A Inteligência Artificial é uma ferramenta poderosa para facilitar tarefas humanas e gerar eficiência. No entanto, IA pode ser usada para reforçar medidas discriminatórias, como a caracterização racial, a previsão de comportamento ou mesmo a identificação da orientação sexual de uma pessoa.
Admitir a falácia da neutralidade e assumir a responsabilidade humana sobre os vieses são os primeiros passos para a mitigação de problemas éticos relacionados à IA. Mas ainda é preciso recorrer a outras áreas do conhecimento, como a filosofia e as ciências sociais. Afinal, quanto mais diversa e interdisciplinar a equipe, maior é a rede de conhecimento coletivo que ela utiliza.
Em entrevista ao Aprix Journal, professor e pesquisador do Instituto de Pesquisas Tecnológicas Adriano Leal falou sobre o desenvolvimento ético de soluções em inteligência artificial. Confira!
Aprix Journal — Primeiramente, em que consiste o desenvolvimento ético de soluções em inteligência artificial?

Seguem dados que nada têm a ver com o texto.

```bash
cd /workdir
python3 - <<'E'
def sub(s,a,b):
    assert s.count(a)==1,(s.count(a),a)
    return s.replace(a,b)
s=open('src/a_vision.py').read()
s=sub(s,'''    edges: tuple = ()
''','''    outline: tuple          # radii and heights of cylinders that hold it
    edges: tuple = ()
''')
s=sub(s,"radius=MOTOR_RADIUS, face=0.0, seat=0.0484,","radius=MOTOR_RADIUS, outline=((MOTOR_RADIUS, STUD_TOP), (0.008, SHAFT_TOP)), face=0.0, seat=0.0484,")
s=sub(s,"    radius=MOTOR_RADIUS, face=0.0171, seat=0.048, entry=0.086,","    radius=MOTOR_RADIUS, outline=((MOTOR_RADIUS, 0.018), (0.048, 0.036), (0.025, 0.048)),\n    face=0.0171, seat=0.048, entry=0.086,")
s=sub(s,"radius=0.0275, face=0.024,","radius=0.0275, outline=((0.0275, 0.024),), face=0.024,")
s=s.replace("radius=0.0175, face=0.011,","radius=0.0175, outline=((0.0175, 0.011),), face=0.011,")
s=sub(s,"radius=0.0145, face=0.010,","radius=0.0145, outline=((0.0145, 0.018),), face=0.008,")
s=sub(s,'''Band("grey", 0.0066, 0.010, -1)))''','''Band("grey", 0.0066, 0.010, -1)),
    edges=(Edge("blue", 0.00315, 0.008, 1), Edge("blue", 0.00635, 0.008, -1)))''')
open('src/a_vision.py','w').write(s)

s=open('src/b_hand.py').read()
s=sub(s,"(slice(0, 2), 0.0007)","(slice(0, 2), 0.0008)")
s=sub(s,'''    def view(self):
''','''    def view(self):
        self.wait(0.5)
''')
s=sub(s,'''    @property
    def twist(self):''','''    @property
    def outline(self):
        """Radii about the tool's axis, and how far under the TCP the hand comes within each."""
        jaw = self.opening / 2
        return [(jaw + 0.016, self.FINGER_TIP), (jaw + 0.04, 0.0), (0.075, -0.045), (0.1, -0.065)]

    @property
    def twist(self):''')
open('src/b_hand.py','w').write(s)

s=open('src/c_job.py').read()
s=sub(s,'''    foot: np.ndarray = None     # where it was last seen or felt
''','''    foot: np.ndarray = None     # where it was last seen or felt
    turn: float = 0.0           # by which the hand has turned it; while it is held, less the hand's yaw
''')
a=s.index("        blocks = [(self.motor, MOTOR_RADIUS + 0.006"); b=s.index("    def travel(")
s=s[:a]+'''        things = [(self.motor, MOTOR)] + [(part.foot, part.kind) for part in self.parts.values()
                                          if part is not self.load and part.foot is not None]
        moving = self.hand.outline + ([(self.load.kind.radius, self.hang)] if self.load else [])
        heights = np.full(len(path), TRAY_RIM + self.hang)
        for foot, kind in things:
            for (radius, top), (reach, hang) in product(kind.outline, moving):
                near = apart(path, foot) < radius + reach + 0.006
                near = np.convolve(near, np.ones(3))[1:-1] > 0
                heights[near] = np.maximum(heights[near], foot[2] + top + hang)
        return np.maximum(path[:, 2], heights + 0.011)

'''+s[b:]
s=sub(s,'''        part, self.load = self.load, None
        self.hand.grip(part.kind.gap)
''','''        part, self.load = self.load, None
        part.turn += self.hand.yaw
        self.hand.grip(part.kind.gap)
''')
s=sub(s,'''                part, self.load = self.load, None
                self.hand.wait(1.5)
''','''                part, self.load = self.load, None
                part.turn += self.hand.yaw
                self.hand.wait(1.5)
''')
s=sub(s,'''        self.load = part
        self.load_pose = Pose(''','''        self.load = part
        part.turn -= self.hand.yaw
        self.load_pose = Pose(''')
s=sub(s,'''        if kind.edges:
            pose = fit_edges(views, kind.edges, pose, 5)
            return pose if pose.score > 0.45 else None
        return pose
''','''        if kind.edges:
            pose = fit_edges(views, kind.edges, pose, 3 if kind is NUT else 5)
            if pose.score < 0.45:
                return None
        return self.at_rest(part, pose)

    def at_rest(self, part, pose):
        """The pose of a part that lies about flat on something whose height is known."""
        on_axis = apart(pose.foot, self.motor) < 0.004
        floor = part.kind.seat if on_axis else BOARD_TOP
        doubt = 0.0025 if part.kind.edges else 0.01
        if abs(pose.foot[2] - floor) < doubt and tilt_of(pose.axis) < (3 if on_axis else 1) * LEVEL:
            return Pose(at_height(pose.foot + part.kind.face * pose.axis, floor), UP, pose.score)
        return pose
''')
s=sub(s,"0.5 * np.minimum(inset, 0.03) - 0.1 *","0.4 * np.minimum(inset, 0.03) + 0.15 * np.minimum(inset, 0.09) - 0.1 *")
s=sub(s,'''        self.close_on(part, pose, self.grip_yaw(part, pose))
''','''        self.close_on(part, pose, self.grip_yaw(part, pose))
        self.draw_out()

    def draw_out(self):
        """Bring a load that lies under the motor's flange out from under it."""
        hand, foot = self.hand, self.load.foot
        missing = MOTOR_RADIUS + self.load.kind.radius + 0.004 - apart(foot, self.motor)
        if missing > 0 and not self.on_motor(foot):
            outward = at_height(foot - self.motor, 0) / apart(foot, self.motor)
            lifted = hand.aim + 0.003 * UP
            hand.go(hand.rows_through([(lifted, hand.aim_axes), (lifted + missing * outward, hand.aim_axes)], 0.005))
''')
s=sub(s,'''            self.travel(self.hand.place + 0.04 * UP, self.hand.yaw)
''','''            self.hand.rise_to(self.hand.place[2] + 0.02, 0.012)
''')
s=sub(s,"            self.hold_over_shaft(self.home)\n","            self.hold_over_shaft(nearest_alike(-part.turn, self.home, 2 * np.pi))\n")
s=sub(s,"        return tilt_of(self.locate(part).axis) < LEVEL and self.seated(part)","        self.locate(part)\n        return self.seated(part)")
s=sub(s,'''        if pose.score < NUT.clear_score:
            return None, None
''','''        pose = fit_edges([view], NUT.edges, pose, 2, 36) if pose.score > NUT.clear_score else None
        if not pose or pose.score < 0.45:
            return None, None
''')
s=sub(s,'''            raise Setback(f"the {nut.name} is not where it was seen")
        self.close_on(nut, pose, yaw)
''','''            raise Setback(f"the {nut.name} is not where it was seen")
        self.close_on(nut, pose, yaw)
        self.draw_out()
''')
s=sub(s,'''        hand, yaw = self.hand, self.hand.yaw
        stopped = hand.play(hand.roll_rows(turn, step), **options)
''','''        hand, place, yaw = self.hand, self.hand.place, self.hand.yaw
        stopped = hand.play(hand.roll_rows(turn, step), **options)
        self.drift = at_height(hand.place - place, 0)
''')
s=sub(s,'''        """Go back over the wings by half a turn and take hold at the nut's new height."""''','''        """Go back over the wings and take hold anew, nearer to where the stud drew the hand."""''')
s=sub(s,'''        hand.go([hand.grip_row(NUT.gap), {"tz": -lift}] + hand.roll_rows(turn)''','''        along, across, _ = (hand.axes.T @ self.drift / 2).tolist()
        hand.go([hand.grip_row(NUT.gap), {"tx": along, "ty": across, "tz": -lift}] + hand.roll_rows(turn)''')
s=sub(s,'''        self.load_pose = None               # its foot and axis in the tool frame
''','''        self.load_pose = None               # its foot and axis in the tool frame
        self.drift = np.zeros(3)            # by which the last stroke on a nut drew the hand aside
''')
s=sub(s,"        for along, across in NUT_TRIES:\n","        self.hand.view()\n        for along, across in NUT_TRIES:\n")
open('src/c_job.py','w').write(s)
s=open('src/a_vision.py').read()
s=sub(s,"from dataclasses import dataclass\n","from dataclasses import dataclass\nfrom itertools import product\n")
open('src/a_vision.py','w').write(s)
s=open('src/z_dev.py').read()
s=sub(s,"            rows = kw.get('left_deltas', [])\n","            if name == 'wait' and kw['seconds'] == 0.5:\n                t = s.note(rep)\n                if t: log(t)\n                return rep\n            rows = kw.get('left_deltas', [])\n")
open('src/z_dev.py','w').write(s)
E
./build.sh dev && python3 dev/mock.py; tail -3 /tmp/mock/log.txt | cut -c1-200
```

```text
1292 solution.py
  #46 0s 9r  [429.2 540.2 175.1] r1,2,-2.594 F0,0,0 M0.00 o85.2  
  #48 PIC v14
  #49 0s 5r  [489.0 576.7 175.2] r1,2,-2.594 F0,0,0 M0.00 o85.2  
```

Adriano Leal — Inicialmente, é fundamental que sejam claros os objetivos para cada agente de inteligência artificial, quais as variáveis de entrada e as de saída. E, por incrível que possa parecer, as pessoas têm muita dificuldade em estabelecer os objetivos do agente de IA, o que pode agravar a parte mais sensível de todo o processo, que é a confecção do conjunto de treinamento e testes. Lembre-se, dentro do treinamento supervisionado, o agente de IA aprende por meio de exemplos. Se o conjunto de aprendizado e testes não corresponde à realidade em que será aplicado, todo tipo de problema ético ou de precisão pode aparecer.
Existem casos em que o conjunto de treinamento não tem exemplos o suficiente de cada categoria, levando a um problema de viés da representatividade ao desprezar a diversidade existente no problema. Essa é a verdadeira raiz dos problemas de discriminação da IA, juntamente com uma certa pressa e falta de responsabilização no caso de erros ao se criar soluções rápidas e de baixa efetividade no ambiente de produção real.
Aprix Journal — Sabemos que a IA não é neutra e carrega vieses de produções humanas. Como é possível lidar com essa situação, na perspectiva do desenvolvimento?
Adriano Leal — Definitivamente não é neutra, e não é possível criar uma sistemática que seja absolutamente isenta, pois nós, humanos, participamos de sua concepção. Ou seja, esses vieses estão na concepção do sistema. Todavia, existem medidas mitigatórias que reduzem em muito o risco de problemas. A principal é um envolvimento multidisciplinar ao se conceber a solução de IA, bem como a participação de outros stakeholders. É insensato deixar exclusivamente na mão de apenas um cientista de dados e um especialista no universo do problema. Juntos, eles chegarão a uma solução, mas ela poderá conter problemas por ser produzida com pressa e baixa diversidade intelectual.
A melhor forma de lidar com essa questão é a responsabilização e reparação integral de danos, pois dessa forma haverá claro incentivo à utilização de todos os princípios adequados para o desenvolvimento de soluções que IA. São eles: sustentação em diversidade intelectual desde sua concepção, aderência do conjunto de treinamento e testes à realidade do ambiente de aplicação e, finalmente, treinamento no uso de IA e tempo de desenvolvimento e testes apropriados para se chegar em níveis de confiabilidade adequados ao problema.
Aprix Journal — Por outro lado, há o uso da ferramenta pelas pessoas, que pode ser ético ou não. Quais são as responsabilidades das duas partes nesta questão?
Adriano Leal — Embora existam princípios éticos e projetos de lei nacionais e internacionais para definir as responsabilidades, atualmente não existe, ao meu conhecimento, uma legislação em vigor que trate disso. Atualmente, existe a discussão do Projeto de Lei sobre a IA no Senado Federal, que aparentemente se sustentará sobre os sólidos pilares da classificação de riscos às pessoas, auditabilidade, mitigação de risco sistêmicos, participação humana no ciclo da Inteligência Artificial e supervisão humana efetiva. Além disso, exigirá não discriminação, justiça, equidade, inclusão e rastreabilidade das decisões durante o ciclo de vida dos sistemas.
O mais fundamental é que se criem multas que possam ser aplicadas rápida eficientemente de forma que seja simples fiscalizar, coibir e incentivar ambas as partes a serem éticas no desenvolvimento e uso da IA. Afinal, todos sabemos que apenas um sistema eficiente de multas incentivou as pessoas a usarem cinto de segurança dentro dos veículos e a não fumar em ambientes fechados.